When restrictions began to loosen, teeming dance floors became a symbol of recovery around the world. At SWG3 — an arts center in Glasgow, Scotland, that hosts some of the city’s largest dance parties — tickets for club nights sold briskly during the summer and fall of 2021, before the arrival of the Omicron variant. “The appetite for these events has been stronger than ever, and it’s fuelled by the long period of time we were all denied it,” said Andrew Fleming-Brown, SWG3’s managing director. “We’ve missed that shared body heat experience, being packed together in a full venue.” What if dance floor catharsis could be good not only for the soul but also for the planet?

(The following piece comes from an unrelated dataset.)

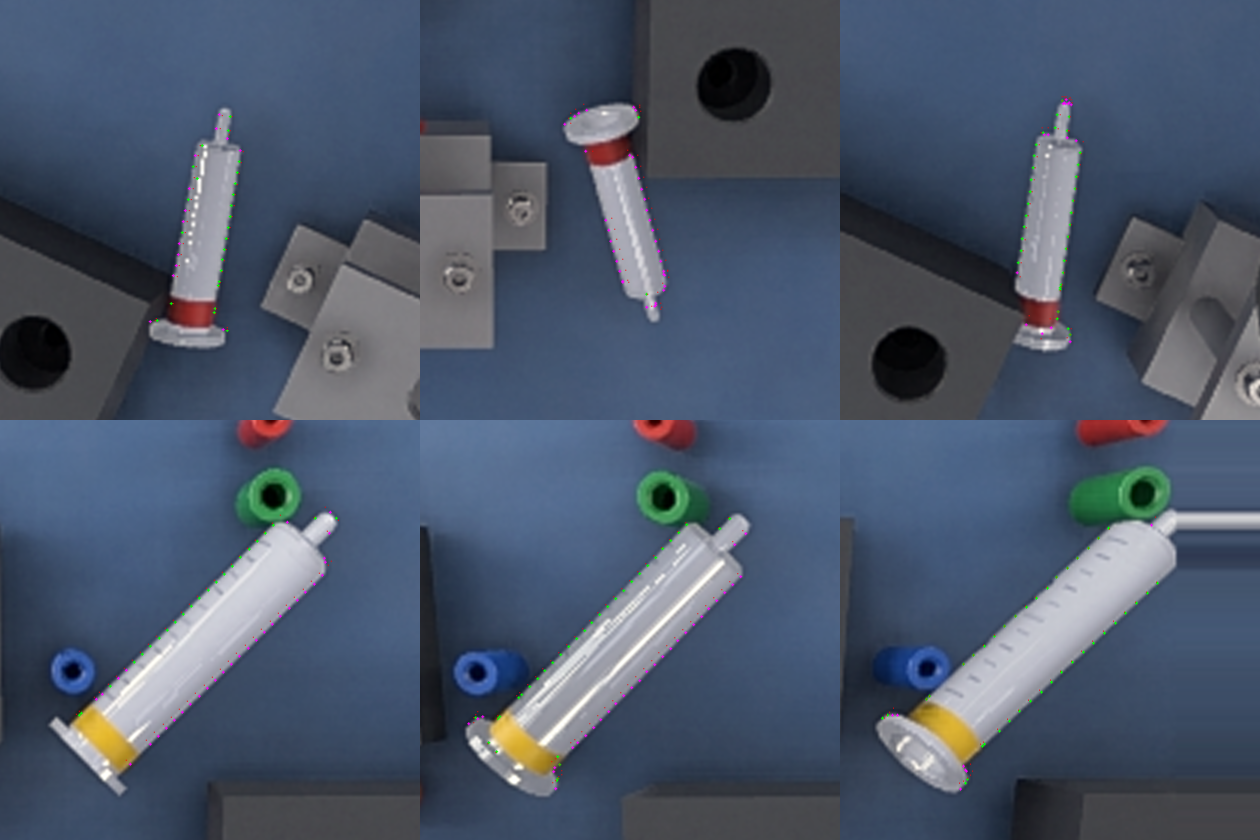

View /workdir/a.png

This month, SWG3 and geothermal energy consultancy TownRock Energy will begin installing a new renewable heating and cooling system that harnesses the body heat of dancing clubbers. The plan should eventually reduce SWG3’s total carbon output by 60% to 70%. And it may be replicable. TownRock and SWG3 recently started a company to help other event spaces implement similar technology. There is poetry in the idea: the power of dance, made literal. “Conversations about sustainability can be pretty abstract,” said David Townsend, founder and CEO of TownRock. “But if you can connect it to something people love to do — everyone loves a dance — that can be very meaningful.”

At rest, the human body produces about 100 watts of energy. Strenuous dancing might multiply that output by a factor of five or six. Dr. Selina Shah, a specialist in dance and sports medicine, said club dance floors can be especially good at creating heat. “If it’s really high-energy music, that generally results in very fast and high-energy movement, so you’re looking at a significant level of heat generation — potentially even the equivalent of running,” she said.

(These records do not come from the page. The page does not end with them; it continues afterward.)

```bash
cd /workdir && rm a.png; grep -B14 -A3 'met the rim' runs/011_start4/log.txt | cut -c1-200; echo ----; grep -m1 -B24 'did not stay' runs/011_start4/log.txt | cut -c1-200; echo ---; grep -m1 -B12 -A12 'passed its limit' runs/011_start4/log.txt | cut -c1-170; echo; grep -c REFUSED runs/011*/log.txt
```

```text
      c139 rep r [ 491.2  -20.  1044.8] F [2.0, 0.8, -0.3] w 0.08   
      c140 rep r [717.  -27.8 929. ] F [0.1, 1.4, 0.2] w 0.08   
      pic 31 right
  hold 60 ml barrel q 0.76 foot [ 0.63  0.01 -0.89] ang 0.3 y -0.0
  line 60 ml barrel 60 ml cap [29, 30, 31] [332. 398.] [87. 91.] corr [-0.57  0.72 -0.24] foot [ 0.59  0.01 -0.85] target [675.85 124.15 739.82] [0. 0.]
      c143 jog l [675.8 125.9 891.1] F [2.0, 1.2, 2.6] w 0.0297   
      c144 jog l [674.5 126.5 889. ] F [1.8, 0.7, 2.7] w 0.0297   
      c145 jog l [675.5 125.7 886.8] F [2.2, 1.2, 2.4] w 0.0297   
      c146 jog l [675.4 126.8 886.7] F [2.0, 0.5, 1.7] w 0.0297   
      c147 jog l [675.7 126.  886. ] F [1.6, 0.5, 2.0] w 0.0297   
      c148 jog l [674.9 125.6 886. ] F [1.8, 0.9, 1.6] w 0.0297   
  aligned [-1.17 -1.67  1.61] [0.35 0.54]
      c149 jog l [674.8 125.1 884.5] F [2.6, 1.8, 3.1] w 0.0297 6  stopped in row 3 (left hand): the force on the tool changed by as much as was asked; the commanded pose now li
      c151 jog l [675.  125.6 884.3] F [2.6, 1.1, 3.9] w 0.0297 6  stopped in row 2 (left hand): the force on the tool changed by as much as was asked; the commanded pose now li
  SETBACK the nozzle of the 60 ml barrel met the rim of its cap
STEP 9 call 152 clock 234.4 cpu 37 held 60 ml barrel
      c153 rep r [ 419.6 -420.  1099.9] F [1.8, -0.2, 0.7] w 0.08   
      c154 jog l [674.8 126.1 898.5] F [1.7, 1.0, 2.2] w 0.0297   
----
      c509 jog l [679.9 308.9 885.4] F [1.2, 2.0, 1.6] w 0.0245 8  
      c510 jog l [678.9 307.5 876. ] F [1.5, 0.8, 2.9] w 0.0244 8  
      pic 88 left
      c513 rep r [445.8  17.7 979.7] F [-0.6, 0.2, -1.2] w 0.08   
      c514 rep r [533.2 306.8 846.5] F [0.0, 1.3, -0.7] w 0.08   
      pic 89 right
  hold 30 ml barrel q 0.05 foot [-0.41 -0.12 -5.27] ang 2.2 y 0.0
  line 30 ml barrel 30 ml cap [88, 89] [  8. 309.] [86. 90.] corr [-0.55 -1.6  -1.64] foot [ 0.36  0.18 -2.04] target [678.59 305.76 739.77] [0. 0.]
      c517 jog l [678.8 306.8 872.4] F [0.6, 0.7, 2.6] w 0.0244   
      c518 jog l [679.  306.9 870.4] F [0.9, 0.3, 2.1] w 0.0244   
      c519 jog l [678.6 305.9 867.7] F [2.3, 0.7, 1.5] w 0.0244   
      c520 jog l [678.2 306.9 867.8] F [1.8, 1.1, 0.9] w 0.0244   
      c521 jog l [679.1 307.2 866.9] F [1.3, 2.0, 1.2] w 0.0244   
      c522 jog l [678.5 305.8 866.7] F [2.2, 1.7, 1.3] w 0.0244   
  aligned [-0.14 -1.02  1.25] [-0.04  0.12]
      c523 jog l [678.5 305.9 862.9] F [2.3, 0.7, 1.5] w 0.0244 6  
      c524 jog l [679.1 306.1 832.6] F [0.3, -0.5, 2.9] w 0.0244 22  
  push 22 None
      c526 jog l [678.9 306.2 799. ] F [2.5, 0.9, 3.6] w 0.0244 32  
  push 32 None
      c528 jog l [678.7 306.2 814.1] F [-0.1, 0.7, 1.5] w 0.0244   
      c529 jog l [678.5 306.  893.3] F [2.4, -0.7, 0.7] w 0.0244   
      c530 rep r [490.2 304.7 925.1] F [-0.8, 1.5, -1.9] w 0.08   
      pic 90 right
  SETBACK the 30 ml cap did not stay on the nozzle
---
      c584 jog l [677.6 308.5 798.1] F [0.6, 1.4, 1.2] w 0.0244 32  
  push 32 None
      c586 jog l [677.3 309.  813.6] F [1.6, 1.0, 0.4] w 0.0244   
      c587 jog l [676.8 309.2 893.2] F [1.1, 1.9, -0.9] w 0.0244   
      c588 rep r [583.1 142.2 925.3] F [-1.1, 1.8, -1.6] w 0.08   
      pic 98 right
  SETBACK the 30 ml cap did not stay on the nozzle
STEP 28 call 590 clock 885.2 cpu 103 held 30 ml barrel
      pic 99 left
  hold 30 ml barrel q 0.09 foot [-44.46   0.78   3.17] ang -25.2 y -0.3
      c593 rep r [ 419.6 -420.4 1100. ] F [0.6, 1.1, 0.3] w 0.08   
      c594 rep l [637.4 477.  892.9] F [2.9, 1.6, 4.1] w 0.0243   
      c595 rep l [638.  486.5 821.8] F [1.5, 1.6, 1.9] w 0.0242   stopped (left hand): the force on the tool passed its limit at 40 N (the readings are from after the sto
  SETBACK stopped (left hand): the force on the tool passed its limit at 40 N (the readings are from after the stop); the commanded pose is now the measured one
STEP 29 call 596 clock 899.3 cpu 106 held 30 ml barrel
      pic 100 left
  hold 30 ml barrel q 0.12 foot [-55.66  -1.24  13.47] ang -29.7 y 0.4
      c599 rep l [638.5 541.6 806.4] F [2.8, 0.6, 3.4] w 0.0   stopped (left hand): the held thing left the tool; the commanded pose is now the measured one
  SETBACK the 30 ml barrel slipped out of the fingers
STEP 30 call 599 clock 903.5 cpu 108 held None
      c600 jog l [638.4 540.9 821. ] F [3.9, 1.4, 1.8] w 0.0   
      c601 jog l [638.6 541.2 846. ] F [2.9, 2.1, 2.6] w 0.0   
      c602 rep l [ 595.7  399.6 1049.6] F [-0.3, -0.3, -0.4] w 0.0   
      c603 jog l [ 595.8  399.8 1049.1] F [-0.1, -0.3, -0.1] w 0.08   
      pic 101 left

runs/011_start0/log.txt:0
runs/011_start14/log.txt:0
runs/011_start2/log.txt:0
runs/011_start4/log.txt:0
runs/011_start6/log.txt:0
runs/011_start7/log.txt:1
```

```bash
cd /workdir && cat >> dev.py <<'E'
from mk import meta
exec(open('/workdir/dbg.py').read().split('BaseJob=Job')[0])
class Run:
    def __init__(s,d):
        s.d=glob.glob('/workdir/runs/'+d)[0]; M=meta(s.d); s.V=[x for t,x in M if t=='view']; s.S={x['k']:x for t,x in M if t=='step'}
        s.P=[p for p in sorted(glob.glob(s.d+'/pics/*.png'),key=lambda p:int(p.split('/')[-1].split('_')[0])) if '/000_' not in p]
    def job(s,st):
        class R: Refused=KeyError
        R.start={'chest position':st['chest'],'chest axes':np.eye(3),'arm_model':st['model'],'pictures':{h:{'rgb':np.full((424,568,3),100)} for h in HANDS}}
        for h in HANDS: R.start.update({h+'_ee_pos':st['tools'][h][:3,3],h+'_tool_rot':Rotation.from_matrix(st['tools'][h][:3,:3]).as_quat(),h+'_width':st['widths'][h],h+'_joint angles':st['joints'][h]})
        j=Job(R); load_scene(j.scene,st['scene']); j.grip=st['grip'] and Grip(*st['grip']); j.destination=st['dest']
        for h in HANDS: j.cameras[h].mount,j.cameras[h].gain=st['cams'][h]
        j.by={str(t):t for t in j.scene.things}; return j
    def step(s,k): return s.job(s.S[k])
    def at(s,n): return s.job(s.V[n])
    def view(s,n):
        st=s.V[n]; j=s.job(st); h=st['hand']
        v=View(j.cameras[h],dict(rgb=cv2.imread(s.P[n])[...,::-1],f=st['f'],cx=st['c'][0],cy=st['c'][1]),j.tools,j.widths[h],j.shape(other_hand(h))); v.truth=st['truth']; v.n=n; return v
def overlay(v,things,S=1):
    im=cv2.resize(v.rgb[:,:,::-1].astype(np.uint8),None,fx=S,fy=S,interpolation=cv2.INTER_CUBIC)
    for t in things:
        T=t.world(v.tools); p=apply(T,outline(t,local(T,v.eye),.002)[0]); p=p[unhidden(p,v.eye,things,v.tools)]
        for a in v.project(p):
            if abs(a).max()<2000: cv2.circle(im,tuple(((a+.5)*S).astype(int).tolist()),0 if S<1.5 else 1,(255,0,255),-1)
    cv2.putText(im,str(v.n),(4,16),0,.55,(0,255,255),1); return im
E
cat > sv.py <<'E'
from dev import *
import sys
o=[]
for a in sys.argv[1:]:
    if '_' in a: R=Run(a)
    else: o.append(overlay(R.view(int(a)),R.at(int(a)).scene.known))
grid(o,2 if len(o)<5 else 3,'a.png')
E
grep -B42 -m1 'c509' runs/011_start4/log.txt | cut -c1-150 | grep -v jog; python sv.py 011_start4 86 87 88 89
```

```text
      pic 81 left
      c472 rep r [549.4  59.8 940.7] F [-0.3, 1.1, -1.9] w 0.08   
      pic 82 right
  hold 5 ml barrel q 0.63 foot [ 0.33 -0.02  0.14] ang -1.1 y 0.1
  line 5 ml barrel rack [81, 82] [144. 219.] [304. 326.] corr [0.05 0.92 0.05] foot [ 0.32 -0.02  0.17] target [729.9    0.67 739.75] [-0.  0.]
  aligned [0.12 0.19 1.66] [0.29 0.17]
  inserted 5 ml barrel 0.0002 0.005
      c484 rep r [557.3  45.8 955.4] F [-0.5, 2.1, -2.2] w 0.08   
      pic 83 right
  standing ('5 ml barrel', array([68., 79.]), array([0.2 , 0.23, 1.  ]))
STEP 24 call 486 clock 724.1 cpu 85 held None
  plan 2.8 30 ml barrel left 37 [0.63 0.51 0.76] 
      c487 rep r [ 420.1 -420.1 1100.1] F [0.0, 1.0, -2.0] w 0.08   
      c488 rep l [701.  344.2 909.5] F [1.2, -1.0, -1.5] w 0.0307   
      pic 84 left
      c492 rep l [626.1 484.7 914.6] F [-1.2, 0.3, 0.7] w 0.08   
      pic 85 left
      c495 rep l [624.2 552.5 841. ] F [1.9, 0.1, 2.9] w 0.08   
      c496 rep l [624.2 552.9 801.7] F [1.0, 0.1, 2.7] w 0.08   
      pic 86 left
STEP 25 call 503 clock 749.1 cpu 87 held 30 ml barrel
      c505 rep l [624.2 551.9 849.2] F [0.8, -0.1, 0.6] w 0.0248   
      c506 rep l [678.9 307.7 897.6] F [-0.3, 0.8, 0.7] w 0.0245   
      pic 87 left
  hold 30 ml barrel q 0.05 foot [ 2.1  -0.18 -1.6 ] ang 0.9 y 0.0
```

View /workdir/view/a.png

To capture that energy at SWG3, TownRock developed an application for an already widespread technology: the heat pump. One of the most common heat pumps is the refrigerator, which maintains a cold interior by moving warm air to its exterior. The SWG3 system, called Bodyheat, will cool the space by transferring the heat of dancing clubbers not into the atmosphere, as in conventional cooling, but into 12 boreholes approximately 500 feet deep. The boreholes will turn a large cube of underground rock into a thermal battery, storing the energy so it can be used to supply heat and hot water to the building.

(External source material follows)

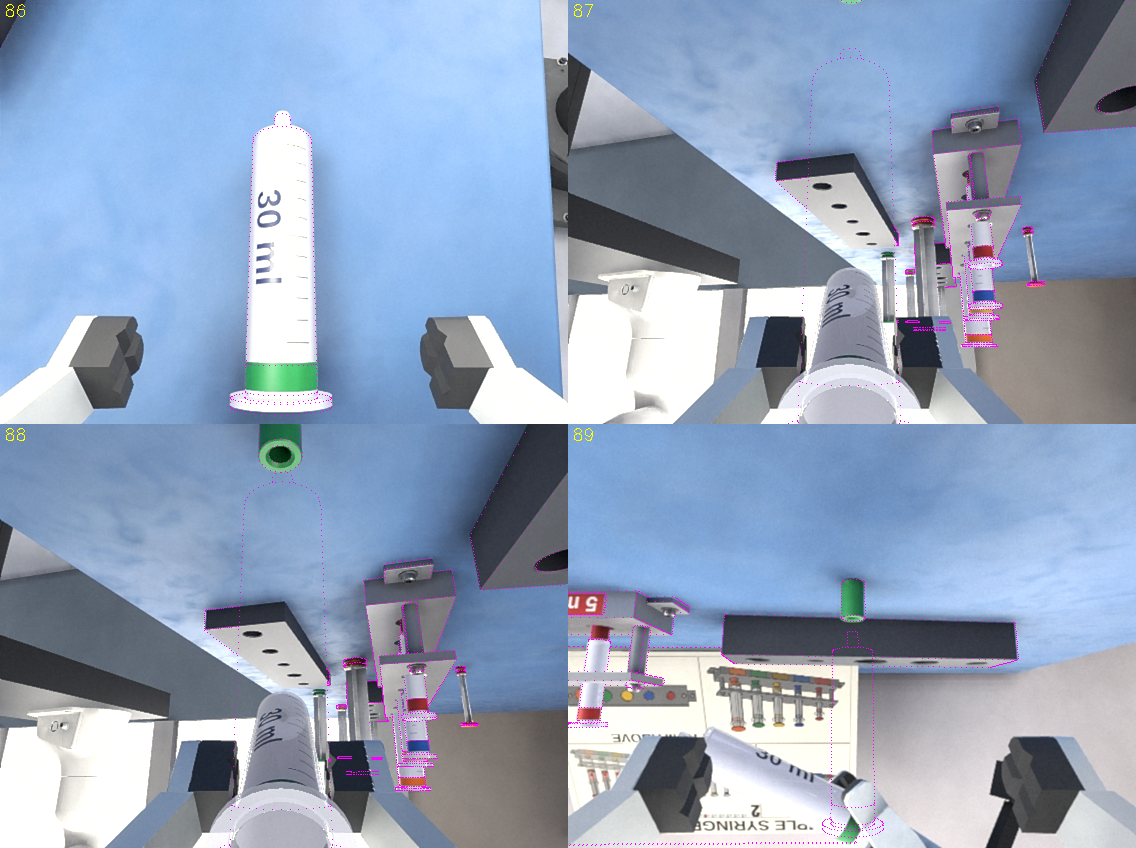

Development of the system began in 2019. Pandemic shutdowns, and the financial uncertainty that came with them, paused the project for several months. But with their events calendar emptied, SWG3 leadership had time to develop a larger sustainability plan for the building, setting the goal of achieving “net zero” carbon emissions by 2025. “That moment allowed us to pause and really assess what’s important to us as an organisation,” Fleming-Brown said. “We decided to make it a priority.”